I was born and raised in Manhattan, graduated from Regis in 1950 and entered MIT with a major in “Business and Engineering Administration”.

My MIT stay was interrupted twice.  I spent 1951/52 at West Point (did fine academically but was low in “military aptitude” (no surprise there!), so aftyer a year returned to MIT.  Then in 1954/56 I volunteered for the draft (to earn GI Bill tuition), serving in the Signal Corps, where I learned a lot about microwaves, as an enlisted man, whence I learned a lot about life.  I returned again to MIT to graduate – at last - in 1957.

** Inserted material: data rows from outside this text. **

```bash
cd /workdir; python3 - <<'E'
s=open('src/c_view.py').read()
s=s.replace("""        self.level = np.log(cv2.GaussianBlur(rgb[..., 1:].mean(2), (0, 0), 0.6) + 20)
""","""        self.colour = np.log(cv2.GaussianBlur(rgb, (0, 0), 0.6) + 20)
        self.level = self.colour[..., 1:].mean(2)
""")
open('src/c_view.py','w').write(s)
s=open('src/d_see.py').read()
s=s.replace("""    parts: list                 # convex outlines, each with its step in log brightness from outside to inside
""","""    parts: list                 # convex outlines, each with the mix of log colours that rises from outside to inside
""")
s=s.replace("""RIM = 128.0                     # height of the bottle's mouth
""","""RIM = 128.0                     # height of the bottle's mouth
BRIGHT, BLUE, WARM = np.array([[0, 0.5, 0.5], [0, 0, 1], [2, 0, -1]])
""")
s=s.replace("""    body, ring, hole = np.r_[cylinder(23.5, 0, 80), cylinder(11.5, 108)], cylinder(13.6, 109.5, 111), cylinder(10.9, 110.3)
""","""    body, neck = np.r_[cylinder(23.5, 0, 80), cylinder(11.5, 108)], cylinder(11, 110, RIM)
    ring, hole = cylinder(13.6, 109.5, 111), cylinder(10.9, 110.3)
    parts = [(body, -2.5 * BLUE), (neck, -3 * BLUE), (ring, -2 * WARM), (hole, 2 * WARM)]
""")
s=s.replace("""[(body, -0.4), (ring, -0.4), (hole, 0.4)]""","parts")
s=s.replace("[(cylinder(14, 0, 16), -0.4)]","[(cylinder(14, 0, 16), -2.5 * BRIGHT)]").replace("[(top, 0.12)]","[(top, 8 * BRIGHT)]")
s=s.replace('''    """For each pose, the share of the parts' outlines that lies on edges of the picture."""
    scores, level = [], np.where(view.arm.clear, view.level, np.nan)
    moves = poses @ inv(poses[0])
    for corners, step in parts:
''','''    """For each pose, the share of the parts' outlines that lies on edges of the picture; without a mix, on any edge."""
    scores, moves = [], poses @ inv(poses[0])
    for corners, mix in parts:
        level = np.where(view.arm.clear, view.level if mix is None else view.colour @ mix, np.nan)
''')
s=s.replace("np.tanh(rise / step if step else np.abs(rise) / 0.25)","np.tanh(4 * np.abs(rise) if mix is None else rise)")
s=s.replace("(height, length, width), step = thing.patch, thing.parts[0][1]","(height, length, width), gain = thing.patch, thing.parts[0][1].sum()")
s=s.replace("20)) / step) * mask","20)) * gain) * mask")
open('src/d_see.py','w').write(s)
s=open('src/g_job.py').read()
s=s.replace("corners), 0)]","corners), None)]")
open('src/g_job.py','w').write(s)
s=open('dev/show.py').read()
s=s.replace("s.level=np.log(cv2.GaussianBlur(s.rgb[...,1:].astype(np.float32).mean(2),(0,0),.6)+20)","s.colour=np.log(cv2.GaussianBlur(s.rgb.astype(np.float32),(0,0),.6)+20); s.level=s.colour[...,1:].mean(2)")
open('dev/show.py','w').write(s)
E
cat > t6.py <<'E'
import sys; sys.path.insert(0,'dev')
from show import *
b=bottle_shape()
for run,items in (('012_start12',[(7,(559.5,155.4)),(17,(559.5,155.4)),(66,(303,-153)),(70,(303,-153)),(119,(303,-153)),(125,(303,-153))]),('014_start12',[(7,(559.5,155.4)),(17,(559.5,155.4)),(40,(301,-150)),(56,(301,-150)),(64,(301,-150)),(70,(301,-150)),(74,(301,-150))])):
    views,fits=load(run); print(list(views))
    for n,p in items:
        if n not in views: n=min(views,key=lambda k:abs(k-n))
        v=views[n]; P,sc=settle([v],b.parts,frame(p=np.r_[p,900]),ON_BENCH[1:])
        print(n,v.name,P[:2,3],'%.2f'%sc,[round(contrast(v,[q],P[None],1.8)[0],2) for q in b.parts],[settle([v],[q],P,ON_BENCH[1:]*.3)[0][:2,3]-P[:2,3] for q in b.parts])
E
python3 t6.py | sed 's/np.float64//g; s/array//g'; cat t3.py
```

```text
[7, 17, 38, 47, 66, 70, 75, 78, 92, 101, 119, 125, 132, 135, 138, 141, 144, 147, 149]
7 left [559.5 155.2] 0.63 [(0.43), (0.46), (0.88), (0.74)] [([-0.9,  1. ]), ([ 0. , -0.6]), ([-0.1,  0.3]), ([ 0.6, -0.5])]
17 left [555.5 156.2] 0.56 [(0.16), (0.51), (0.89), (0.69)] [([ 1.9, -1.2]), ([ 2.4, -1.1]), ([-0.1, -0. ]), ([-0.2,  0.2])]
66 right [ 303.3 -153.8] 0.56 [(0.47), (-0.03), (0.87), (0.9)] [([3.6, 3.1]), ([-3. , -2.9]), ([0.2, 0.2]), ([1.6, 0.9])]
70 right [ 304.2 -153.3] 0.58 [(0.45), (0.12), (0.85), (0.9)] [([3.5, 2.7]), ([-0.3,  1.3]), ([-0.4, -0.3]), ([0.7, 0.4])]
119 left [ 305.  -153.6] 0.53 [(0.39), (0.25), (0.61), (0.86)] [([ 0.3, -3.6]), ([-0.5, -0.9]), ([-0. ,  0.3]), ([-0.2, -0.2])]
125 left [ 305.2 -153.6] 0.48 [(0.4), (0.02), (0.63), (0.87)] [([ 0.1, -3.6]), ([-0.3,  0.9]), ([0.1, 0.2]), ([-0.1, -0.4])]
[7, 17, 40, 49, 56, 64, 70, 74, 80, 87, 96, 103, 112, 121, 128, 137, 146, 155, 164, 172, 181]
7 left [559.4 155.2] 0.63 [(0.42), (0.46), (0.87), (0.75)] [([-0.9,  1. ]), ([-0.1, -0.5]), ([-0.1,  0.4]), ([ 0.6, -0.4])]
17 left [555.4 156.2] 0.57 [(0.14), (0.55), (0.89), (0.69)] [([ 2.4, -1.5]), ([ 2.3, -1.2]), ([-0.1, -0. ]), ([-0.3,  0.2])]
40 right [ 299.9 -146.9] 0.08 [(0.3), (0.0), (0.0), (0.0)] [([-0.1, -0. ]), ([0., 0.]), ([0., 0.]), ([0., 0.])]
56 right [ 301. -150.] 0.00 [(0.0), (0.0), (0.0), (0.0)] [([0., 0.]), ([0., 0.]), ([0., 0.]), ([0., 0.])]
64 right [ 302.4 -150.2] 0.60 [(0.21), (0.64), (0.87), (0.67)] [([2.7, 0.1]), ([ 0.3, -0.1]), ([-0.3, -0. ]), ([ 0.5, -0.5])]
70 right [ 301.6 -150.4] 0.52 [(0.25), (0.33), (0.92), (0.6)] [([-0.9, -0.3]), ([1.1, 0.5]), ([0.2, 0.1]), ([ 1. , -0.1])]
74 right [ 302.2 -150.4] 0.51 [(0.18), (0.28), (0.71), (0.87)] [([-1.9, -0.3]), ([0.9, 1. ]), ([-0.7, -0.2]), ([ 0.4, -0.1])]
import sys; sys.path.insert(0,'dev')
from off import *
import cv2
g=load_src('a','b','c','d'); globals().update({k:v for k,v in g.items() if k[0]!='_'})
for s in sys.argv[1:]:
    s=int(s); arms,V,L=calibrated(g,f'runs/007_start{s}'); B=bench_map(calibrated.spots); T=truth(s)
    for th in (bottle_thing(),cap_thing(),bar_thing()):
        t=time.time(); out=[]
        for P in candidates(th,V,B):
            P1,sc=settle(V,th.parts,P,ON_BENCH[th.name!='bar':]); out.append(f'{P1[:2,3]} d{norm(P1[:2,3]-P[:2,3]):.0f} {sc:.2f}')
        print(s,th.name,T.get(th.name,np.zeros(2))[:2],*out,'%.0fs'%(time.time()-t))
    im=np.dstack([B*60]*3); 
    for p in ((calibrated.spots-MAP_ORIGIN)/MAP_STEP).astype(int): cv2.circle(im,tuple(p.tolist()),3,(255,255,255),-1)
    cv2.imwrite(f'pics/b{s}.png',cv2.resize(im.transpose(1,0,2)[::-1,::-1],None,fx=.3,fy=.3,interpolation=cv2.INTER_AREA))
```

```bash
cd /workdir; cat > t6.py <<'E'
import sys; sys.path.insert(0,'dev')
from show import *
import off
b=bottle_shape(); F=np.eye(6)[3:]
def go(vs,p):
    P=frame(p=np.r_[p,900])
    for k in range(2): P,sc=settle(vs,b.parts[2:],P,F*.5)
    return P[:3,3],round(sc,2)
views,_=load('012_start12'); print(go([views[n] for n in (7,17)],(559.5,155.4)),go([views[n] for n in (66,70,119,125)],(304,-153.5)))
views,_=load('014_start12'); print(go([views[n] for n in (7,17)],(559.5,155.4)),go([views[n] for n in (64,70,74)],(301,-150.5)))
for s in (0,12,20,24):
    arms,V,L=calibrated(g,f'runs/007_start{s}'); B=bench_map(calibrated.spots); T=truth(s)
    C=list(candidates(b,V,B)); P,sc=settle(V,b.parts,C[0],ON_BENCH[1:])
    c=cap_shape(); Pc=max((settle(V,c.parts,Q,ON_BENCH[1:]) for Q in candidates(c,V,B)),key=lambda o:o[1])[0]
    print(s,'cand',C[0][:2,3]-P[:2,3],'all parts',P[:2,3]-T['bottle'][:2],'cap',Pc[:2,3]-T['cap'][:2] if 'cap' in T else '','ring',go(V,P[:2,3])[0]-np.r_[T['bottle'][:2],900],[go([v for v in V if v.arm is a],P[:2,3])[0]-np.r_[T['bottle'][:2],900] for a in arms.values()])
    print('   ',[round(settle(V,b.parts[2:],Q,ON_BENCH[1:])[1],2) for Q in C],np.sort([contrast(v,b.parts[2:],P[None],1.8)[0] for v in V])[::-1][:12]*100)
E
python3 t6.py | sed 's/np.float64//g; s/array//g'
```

Right after graduation, I married Lois Gardner, a RISD alum (Father Burke came to Lenox MA, to assist at the wedding), and joined Procter and Gamble, working in manufacturing (in the field in which I'd actually been trained!), in the US for three years, then in Europe for 16.  In 1978 I returned to the US, to P&G headquarters in Cincinnati, where I retired in 1990, having been with P&G my entire career.

We’ve been blessed with four children and six grandchildren.  Our three sons are with corporations, one in R&D/engineering with P&G;  the second in general management with Reckitt-Benckiser, a consumer-products company in Europe;  the third, with IBM, designing and giving training courses in use of the company's products to its clients.  Our daughter lives in The Netherlands, married to a Dutch fellow who has a design and production business for wind turbine blades.

Most significant experiences:
-         the toughening of plebe year at West Point
-         exposure to the realities of the human condition as an enlisted man in the army
-         the broadening, and the great fun, of being an expat in Europe back in the Good Ol’ Days of the ‘60’s and ‘70’s
-         serving, during my final years with P&G, as an internal consultant/interventionist for business-unit effectiveness, from which assignment I learned more about
how the world actually works than I had in my entire previous life.
-         but my honest assessment of the most valuable experience I’ve ever had?  The moral and intellectual foundation given me through the privilege of having been educated at Regis.